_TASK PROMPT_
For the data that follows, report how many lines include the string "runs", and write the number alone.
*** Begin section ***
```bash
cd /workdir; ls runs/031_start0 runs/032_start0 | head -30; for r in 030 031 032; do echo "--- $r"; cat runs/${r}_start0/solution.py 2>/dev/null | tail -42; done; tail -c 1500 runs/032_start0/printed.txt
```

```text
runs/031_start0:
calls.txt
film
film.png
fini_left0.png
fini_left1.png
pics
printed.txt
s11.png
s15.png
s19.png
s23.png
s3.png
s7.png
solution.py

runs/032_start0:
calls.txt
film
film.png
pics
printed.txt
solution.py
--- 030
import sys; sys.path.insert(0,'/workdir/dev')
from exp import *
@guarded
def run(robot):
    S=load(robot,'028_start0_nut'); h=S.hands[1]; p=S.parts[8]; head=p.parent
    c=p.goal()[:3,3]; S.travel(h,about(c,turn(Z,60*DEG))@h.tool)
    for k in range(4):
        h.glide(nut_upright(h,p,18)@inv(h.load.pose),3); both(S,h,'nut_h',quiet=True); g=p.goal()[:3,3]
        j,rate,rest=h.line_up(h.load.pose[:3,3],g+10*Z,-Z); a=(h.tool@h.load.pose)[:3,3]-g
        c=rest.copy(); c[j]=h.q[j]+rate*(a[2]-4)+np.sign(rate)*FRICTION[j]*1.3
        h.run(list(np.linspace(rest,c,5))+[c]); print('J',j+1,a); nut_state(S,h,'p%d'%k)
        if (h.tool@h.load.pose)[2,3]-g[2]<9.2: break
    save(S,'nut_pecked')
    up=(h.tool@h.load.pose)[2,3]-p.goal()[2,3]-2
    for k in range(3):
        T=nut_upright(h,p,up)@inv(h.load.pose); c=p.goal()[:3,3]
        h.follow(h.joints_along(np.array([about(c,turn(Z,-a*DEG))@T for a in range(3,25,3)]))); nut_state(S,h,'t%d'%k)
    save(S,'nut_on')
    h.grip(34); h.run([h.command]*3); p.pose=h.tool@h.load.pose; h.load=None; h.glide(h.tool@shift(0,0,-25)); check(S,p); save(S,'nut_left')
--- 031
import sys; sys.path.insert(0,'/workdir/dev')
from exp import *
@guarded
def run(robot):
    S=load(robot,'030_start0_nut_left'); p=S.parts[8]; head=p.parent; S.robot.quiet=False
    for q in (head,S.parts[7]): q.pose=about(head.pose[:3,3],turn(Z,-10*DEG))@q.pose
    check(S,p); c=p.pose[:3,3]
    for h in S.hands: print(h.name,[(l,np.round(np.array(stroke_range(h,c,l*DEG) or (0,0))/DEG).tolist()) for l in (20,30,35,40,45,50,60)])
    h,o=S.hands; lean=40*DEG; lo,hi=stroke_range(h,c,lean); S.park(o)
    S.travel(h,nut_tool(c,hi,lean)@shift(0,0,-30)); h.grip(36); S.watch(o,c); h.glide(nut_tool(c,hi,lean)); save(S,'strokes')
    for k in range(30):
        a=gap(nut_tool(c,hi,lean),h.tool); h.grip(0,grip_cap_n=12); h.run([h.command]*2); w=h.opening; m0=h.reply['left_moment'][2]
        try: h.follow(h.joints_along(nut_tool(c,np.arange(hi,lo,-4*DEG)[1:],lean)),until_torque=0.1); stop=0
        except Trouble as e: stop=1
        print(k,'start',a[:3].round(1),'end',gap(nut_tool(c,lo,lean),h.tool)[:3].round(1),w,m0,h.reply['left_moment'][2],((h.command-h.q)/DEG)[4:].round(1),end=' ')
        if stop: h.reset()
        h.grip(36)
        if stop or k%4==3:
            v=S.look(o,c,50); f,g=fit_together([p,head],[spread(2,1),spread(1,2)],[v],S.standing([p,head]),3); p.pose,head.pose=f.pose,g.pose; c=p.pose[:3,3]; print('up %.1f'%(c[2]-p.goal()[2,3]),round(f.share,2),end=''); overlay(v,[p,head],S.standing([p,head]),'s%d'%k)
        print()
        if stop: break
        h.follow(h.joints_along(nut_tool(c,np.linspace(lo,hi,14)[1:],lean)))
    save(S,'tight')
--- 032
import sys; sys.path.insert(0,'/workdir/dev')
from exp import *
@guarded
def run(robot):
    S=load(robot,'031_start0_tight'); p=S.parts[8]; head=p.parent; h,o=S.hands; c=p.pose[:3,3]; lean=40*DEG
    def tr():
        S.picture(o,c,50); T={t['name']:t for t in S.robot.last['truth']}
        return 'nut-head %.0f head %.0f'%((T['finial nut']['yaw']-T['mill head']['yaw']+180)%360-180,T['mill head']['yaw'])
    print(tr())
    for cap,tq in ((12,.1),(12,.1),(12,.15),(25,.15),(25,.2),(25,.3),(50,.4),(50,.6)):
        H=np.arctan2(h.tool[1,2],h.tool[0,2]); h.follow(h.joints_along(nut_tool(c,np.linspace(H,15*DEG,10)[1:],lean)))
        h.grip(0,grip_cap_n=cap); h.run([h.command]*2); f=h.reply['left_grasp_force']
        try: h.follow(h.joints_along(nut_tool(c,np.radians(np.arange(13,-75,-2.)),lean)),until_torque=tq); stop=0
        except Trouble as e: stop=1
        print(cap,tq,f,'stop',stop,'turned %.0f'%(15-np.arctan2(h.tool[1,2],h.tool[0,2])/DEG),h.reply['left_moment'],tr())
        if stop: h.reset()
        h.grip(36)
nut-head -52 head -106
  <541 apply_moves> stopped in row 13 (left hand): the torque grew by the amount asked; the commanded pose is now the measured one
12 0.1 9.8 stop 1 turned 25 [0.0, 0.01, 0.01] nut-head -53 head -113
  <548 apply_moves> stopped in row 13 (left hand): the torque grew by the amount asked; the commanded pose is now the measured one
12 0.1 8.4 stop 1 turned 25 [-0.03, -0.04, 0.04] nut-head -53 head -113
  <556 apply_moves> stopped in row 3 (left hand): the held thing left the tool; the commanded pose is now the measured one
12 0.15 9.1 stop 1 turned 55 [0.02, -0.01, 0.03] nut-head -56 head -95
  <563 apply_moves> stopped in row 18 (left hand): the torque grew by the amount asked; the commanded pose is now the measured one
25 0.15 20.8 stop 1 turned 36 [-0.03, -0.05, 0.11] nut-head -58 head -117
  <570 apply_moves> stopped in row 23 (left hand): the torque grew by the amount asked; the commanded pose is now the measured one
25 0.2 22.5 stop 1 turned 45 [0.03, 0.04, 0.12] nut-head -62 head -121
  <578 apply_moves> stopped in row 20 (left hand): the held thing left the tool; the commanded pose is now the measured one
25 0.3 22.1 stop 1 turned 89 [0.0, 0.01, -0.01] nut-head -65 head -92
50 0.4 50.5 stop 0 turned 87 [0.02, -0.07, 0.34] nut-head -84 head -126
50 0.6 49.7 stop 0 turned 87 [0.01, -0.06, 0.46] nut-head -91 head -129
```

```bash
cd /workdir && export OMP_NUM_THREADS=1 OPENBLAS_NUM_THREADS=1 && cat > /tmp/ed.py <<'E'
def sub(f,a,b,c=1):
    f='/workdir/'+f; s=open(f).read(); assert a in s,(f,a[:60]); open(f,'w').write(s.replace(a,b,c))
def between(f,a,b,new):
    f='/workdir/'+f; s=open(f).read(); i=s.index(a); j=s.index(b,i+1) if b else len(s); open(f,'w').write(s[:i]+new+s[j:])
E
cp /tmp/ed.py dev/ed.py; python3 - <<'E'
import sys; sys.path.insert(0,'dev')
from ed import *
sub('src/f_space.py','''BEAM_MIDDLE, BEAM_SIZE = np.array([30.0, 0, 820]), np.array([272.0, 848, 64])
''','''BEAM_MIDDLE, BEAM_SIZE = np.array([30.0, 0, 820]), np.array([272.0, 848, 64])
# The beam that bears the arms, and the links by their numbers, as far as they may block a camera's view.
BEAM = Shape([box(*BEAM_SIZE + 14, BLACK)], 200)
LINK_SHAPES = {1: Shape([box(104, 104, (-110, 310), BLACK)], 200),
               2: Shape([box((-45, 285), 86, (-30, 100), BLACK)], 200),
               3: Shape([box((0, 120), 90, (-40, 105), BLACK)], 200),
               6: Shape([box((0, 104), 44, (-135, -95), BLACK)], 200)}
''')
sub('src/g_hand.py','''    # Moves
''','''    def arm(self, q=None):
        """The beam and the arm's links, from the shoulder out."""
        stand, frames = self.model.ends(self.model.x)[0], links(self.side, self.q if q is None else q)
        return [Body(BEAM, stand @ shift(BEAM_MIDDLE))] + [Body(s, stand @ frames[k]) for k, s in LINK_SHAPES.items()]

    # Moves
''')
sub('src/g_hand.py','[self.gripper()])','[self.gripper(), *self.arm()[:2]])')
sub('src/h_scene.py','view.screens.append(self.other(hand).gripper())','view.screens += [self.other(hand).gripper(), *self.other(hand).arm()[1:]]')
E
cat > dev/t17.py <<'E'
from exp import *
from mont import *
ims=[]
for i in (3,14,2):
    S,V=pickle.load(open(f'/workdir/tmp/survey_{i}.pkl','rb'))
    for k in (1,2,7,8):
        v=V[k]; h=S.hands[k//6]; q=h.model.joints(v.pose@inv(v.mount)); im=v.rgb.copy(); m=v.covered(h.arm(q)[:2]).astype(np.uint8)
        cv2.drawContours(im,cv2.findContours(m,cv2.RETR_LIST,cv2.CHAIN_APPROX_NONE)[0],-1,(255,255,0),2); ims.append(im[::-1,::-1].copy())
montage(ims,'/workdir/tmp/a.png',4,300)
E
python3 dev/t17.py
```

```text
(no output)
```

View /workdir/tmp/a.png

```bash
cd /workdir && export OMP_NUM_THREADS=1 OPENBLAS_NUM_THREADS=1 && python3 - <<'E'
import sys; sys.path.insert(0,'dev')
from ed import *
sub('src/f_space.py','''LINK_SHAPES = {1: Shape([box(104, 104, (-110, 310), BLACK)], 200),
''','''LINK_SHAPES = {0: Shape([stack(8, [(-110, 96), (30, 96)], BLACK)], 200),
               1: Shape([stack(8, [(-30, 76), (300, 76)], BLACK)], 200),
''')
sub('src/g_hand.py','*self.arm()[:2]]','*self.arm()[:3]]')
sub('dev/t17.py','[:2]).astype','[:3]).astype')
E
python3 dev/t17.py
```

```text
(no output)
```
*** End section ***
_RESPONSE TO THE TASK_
3